È duello Janša-centrosinistra: Pahor davanti a un bivio
Šarec riunisce tutti i leader della futuribile coalizione alternativa al centrodestra Il capo dello Stato intenzionato a dare l’incarico a chi ha vinto le elezioni politiche

koda 9Predsednik republike Borut Pahor se bo udelezil dogodka "1. sola sredisca MISLI SVOBODNO"; Hotel Bioterme, Mala Nedelja, LJUTOMERFoto:Nebojsa Tejic/STA
LUBIANA Chi sarà il premier incaricato di formare il nuovo governo in Slovenia? Tre settimane dopo il voto la situazione è ancora in alto mare, con il presidente della Repubblica Borut Pahor che dovrà decidere entro il 20 luglio ma che ha fretta di concludere. Tanto che agli inizi di luglio vedrà i leader dei partiti presenti in Parlamento per la prima tornata di consultazioni.
Dovrebbe toccare a Janez Janša, il presidente del Partito democratico (Sds) che ha vinto le elezioni (25 seggi), a fare il primo tentativo.
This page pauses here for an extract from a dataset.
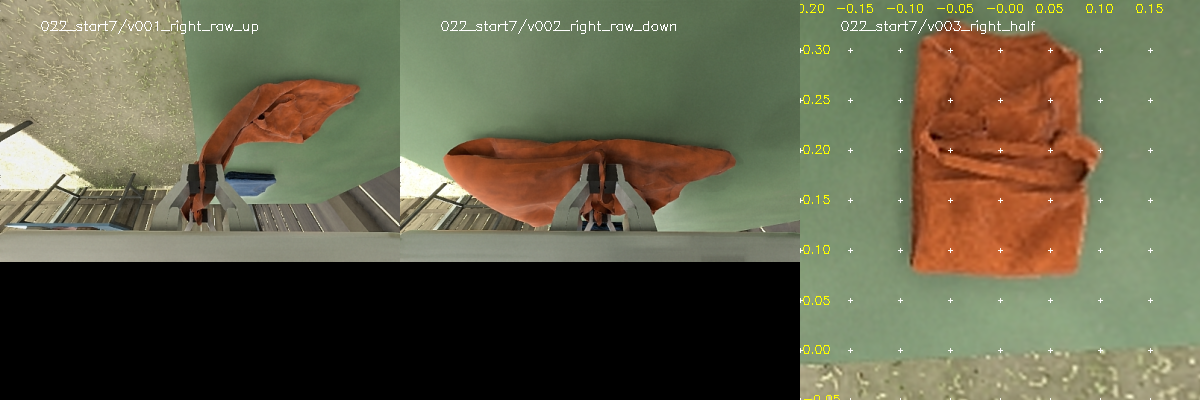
Ma c’è un “ma”. Se nel corso delle consultazioni dovesse emergere una maggioranza ben definita alternativa all’ex premier e primo ministro della Difesa della Slovenia indipendente, il mandato andrebbe al leader di quella coalizione. E in effetti la coalizione alternativa sta prendendo forma grazie al lavoro di Marjan Šarec, leader dell’omonima lista (13 seggi) che nei giorni scorsi ha incontrato i responsabili di Smc (10 seggi, è il partito del premier uscente), Sd (10 seggi), Sab (5 seggi, è il partito dell’ex premier Alenka Bratušek), Desus (5 seggi) e Nuova slovenia (Nsi, 7 seggi).
Non si è parlato di programmi, a detta di Šarec, ma di metodologie operative per preparare una piattaforma di governo comune. «È chiaro - ha detto il sindaco di Kamnik - che se si vorrà raggiungere un risultato molti dovranno fare piuttosto un passo indietro che in avanti». La futuribile coalizione di centrosinistra avrebbe la maggioranza in Parlamento (90 seggi di cui due delle minoranze) con 50 seggi. Va comunque precisato che l’alleanza sta in piedi, cioè ha i numeri per governare solamente in presenza di Nsi, partito cattolico di centro storicamente alleato con la Sds di Janša. A portarla in gioco è stato lo stesso Šarec che vanta ottimi risultati di collaborazione proprio a livello municipale.
Ma a tirare per la giacchetta la Nsi è ovviamente anche Janša, il quale si è detto pronto a elaborare un programma in sette giorni. «Il gruppo di lavoro è già pronto - ha detto il leader della Sds - ma prima dobbiamo vedere se riusciamo a creare un gruppo di persone in grado non solo di guidare la Slovenia ma anche il Consiglio europeo», la cui presidenza di turno a breve spetterà proprio alla Slovenia.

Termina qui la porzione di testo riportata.